Effects of impurity ions upon Cs recycling in a negative hydrogen ion source
Plasma surface interaction in a cesiated negative hydrogen (H$^-$) ion source determines the overall Cs consumption rate of the source. The Cs coverage on the plasma grid (PG) surface is reduced mainly by two mechanisms. The first mechanism is the removal of Cs from the PG by direct sputtering, or ion induced desorption. The second is the deposition of atoms that form a layer above the Cs covered low work function PG surface. The first mechanism associated with incoming ions removes some part of the loosely bound atoms on the surface to reduce the deposition rate. The second process also affects the first, because the PG surface contaminated with deposited atoms should result a Cs removal rate different from the original value of the condition with the half monolayer of Cs on top of the pure PG material.

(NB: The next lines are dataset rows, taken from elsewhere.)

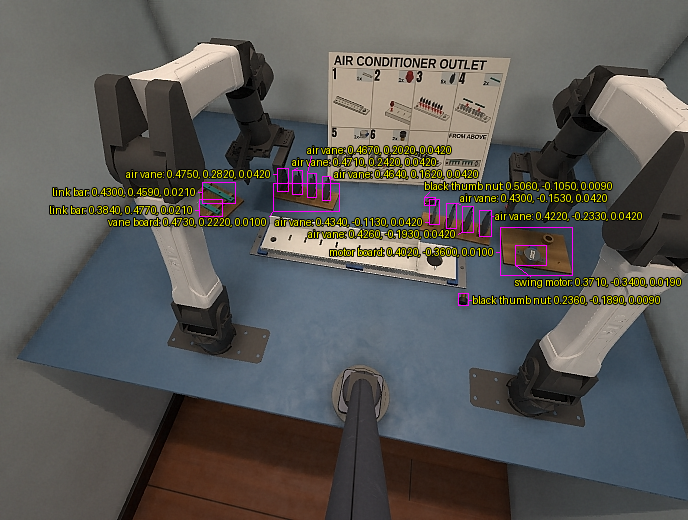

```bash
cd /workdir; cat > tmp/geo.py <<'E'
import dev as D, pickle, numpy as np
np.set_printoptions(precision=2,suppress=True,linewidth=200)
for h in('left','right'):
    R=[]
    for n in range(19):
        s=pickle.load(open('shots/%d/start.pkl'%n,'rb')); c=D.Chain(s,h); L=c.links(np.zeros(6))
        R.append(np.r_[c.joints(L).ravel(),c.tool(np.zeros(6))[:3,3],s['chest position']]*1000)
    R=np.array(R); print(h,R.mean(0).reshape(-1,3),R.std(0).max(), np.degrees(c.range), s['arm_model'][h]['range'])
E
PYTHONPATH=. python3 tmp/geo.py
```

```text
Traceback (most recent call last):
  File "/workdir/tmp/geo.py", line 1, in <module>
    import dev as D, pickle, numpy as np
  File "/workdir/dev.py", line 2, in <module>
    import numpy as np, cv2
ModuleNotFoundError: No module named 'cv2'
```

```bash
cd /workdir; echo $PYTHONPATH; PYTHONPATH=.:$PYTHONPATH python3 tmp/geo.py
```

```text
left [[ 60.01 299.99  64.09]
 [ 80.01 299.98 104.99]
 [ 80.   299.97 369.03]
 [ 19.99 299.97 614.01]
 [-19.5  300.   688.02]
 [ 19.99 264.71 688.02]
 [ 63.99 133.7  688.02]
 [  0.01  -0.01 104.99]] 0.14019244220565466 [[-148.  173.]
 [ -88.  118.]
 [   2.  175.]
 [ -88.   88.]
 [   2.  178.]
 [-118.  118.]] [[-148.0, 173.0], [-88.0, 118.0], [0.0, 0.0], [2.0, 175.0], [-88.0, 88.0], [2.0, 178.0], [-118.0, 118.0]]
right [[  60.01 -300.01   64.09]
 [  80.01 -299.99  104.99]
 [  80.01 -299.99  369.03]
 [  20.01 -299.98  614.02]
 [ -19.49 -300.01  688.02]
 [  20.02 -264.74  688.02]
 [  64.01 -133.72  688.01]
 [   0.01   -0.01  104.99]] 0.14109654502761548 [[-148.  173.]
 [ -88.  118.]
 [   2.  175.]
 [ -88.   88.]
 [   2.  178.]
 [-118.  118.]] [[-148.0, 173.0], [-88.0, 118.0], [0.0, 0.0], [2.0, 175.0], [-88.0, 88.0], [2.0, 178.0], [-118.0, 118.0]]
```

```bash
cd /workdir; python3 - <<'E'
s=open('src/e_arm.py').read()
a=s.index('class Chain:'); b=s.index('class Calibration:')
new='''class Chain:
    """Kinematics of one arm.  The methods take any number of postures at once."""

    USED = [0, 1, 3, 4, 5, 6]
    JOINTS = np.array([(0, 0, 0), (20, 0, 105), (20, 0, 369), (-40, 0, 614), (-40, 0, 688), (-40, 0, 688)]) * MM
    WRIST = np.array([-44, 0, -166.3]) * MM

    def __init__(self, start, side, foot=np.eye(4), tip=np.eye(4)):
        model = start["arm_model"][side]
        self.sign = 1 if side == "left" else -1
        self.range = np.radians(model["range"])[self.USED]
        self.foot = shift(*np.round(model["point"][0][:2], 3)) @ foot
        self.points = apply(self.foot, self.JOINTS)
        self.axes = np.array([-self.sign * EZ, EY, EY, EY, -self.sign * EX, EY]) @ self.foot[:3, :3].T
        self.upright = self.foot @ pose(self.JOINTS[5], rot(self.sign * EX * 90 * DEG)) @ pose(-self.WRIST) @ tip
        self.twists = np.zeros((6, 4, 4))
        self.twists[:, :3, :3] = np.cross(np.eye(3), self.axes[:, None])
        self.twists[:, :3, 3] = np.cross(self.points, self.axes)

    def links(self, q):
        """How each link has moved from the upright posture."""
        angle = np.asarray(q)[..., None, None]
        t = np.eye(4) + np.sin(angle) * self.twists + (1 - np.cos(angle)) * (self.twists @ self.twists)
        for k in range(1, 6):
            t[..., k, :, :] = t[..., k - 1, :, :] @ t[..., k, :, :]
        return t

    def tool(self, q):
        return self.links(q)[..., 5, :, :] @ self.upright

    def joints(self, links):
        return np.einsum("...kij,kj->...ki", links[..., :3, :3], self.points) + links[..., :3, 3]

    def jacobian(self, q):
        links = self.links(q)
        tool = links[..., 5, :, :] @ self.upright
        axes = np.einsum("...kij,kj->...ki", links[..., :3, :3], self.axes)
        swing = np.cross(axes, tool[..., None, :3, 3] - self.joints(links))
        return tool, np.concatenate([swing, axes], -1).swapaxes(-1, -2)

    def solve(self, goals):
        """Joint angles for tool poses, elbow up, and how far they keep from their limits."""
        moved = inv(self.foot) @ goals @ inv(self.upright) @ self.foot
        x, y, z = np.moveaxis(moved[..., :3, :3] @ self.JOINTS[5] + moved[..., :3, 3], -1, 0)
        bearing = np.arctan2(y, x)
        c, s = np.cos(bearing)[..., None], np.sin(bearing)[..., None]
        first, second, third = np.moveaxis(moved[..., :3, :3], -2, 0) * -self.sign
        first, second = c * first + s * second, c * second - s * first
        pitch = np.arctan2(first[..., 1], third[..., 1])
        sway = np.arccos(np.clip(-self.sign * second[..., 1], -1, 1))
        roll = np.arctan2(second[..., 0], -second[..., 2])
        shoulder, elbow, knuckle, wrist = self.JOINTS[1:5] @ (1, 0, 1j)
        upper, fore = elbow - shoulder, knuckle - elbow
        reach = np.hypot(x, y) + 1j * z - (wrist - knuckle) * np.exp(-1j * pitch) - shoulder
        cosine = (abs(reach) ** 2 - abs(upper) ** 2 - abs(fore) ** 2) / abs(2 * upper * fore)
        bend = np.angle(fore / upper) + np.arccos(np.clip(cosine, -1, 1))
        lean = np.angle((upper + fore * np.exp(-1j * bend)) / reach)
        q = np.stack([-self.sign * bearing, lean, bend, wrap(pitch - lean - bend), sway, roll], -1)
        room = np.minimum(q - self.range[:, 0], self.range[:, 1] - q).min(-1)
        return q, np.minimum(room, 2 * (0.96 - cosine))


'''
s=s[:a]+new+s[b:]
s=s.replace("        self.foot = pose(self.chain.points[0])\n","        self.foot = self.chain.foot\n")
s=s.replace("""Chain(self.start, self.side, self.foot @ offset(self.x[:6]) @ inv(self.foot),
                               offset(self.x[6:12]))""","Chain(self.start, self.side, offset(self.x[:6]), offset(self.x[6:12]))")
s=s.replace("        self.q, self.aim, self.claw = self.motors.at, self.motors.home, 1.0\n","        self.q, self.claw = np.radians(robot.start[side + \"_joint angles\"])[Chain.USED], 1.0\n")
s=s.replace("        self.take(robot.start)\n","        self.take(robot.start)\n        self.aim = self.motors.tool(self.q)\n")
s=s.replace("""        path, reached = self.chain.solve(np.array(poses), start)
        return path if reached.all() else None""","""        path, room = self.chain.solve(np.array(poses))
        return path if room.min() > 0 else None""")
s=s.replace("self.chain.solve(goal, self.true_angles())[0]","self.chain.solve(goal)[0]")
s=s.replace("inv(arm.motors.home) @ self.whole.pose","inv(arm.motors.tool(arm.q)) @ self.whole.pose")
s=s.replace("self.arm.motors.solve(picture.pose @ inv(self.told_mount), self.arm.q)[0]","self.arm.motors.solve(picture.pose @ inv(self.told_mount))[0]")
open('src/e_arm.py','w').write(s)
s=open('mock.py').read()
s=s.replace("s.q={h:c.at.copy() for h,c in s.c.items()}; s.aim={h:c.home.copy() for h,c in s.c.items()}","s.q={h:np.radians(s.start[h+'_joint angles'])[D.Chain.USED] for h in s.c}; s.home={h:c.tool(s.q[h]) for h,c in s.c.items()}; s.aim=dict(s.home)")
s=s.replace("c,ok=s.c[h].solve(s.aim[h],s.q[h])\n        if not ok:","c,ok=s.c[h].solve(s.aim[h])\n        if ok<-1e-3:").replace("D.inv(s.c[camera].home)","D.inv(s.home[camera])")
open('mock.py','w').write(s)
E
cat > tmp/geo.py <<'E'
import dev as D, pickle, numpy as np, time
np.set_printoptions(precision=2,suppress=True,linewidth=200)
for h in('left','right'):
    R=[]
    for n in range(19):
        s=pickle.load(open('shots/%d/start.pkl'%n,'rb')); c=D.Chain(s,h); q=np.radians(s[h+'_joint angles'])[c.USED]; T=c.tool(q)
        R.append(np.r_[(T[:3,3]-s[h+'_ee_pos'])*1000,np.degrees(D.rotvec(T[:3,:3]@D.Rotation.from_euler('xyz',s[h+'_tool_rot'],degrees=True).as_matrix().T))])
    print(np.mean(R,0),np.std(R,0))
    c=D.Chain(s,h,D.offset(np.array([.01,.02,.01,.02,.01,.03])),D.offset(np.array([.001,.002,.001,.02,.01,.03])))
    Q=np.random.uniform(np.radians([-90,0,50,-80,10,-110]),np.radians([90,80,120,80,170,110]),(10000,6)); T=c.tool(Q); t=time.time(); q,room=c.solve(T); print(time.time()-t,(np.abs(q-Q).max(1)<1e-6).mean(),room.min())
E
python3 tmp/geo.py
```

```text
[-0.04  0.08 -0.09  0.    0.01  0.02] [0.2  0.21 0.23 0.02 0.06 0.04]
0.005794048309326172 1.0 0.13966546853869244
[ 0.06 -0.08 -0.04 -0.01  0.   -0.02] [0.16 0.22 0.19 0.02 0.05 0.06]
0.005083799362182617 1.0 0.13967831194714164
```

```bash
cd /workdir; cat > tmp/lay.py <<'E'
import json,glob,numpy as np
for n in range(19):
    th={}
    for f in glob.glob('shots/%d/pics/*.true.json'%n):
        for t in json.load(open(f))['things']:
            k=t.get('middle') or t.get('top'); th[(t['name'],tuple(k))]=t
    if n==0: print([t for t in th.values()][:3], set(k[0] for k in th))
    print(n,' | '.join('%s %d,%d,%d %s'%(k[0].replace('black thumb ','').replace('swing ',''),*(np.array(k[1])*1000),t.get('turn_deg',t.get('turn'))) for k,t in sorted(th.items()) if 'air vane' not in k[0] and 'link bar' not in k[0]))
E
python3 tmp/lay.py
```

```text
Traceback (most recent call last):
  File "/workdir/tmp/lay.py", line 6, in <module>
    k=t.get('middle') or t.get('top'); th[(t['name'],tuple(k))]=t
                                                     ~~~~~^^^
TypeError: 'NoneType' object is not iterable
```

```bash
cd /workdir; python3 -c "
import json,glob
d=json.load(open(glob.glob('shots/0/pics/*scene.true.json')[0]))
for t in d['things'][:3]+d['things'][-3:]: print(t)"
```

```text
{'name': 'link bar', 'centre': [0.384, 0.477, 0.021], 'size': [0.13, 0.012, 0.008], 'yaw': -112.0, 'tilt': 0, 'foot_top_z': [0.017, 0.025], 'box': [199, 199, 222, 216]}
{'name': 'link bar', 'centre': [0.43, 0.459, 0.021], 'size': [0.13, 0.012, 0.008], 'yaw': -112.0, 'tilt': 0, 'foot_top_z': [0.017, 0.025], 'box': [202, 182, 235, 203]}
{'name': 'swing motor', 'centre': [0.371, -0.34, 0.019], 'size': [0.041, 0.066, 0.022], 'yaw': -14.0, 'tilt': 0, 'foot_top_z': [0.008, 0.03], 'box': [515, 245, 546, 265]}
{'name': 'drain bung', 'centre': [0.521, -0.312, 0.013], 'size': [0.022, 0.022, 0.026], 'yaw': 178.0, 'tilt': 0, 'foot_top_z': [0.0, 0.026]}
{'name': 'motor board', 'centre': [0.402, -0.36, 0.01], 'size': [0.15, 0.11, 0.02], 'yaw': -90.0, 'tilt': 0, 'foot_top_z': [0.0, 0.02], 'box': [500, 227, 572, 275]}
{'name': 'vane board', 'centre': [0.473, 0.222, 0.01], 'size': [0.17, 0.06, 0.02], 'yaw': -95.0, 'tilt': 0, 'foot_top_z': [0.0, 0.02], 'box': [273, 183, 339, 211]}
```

Removal rates of Cs atoms on PGs have been estimated using a collision cascade simulation code ACAT (Atomic Collisions in Amorphous Target). The code has predicted the enhanced removal of Cs by the interlayer of medium mass number elements between the bulk PG material and the Cs top layer. The simulation has to employ several assumptions that are too ideal as the PG surface condition of an actual ion source; the simulation does not take impurity effects into account. This paper attempts to study the contribution of the second process to the Cs recycling; how the incoming atoms and ions including those produced and transported in plasma modify the surface condition and change the Cs coverage on the PG. Lessons from tungsten filament driven arc discharge sources are compared with the simulation results, and the expected performance including Cs recycling of a RF H$^-$ source is discussed.